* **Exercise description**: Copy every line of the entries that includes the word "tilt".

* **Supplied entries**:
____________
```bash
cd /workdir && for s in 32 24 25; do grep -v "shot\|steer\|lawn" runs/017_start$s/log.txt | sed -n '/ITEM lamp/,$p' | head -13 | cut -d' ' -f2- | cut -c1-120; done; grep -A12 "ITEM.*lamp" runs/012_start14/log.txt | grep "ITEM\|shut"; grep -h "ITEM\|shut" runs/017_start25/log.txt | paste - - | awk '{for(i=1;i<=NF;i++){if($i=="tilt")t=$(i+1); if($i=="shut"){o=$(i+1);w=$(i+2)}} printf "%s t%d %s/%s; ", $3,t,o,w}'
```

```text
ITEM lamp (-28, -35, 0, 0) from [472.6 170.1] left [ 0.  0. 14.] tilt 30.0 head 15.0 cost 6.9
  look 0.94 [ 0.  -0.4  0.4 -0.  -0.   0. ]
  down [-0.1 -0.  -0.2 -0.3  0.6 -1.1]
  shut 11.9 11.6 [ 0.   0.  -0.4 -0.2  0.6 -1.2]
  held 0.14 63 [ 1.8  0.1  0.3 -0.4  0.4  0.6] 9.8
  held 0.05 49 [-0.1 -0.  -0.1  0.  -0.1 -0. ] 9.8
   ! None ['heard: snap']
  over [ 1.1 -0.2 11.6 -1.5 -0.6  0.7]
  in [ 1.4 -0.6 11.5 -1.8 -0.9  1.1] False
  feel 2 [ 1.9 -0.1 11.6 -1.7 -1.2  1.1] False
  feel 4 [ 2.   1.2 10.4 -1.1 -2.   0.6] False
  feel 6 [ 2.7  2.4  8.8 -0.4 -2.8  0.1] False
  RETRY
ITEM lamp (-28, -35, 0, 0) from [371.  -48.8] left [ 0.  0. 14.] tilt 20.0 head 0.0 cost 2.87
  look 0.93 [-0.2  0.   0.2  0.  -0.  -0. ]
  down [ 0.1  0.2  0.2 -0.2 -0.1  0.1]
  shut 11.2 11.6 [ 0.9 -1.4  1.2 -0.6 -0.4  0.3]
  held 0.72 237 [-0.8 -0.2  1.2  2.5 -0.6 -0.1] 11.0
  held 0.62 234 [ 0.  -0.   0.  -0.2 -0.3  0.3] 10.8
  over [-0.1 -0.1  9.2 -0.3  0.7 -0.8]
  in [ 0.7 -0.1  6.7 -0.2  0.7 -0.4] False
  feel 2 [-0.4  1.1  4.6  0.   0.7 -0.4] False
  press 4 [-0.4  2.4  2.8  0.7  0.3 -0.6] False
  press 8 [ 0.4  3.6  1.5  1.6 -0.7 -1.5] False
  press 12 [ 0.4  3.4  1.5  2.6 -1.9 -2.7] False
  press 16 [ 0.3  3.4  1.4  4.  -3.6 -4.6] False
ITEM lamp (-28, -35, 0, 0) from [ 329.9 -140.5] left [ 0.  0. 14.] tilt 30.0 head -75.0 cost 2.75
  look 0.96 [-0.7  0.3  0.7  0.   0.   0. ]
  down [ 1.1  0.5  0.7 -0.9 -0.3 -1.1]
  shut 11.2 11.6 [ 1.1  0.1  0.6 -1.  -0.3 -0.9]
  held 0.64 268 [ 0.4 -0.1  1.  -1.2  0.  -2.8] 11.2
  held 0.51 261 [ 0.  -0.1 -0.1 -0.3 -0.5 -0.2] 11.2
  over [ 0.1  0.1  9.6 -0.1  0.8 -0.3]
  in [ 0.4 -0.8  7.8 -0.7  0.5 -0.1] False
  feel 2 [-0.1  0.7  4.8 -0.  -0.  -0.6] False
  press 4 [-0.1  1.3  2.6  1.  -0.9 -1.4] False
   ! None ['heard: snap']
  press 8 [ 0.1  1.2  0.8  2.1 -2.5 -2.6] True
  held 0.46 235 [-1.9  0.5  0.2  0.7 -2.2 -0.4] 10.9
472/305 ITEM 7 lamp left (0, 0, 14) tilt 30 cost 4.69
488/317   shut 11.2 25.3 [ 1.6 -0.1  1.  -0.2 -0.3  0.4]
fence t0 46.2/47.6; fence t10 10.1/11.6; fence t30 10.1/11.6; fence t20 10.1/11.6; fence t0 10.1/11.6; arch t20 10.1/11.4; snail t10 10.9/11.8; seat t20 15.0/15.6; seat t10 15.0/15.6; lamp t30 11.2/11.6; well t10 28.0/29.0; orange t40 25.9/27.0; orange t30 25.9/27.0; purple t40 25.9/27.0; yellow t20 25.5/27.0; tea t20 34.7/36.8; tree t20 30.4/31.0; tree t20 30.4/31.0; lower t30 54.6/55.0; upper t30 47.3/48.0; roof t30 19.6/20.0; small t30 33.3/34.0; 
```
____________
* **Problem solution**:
cd /workdir && for s in 32 24 25; do grep -v "shot\|steer\|lawn" runs/017_start$s/log.txt | sed -n '/ITEM lamp/,$p' | head -13 | cut -d' ' -f2- | cut -c1-120; done; grep -A12 "ITEM.*lamp" runs/012_start14/log.txt | grep "ITEM\|shut"; grep -h "ITEM\|shut" runs/017_start25/log.txt | paste - - | awk '{for(i=1;i<=NF;i++){if($i=="tilt")t=$(i+1); if($i=="shut"){o=$(i+1);w=$(i+2)}} printf "%s t%d %s/%s; ", $3,t,o,w}'
ITEM lamp (-28, -35, 0, 0) from [472.6 170.1] left [ 0.  0. 14.] tilt 30.0 head 15.0 cost 6.9
ITEM lamp (-28, -35, 0, 0) from [371.  -48.8] left [ 0.  0. 14.] tilt 20.0 head 0.0 cost 2.87
ITEM lamp (-28, -35, 0, 0) from [ 329.9 -140.5] left [ 0.  0. 14.] tilt 30.0 head -75.0 cost 2.75
472/305 ITEM 7 lamp left (0, 0, 14) tilt 30 cost 4.69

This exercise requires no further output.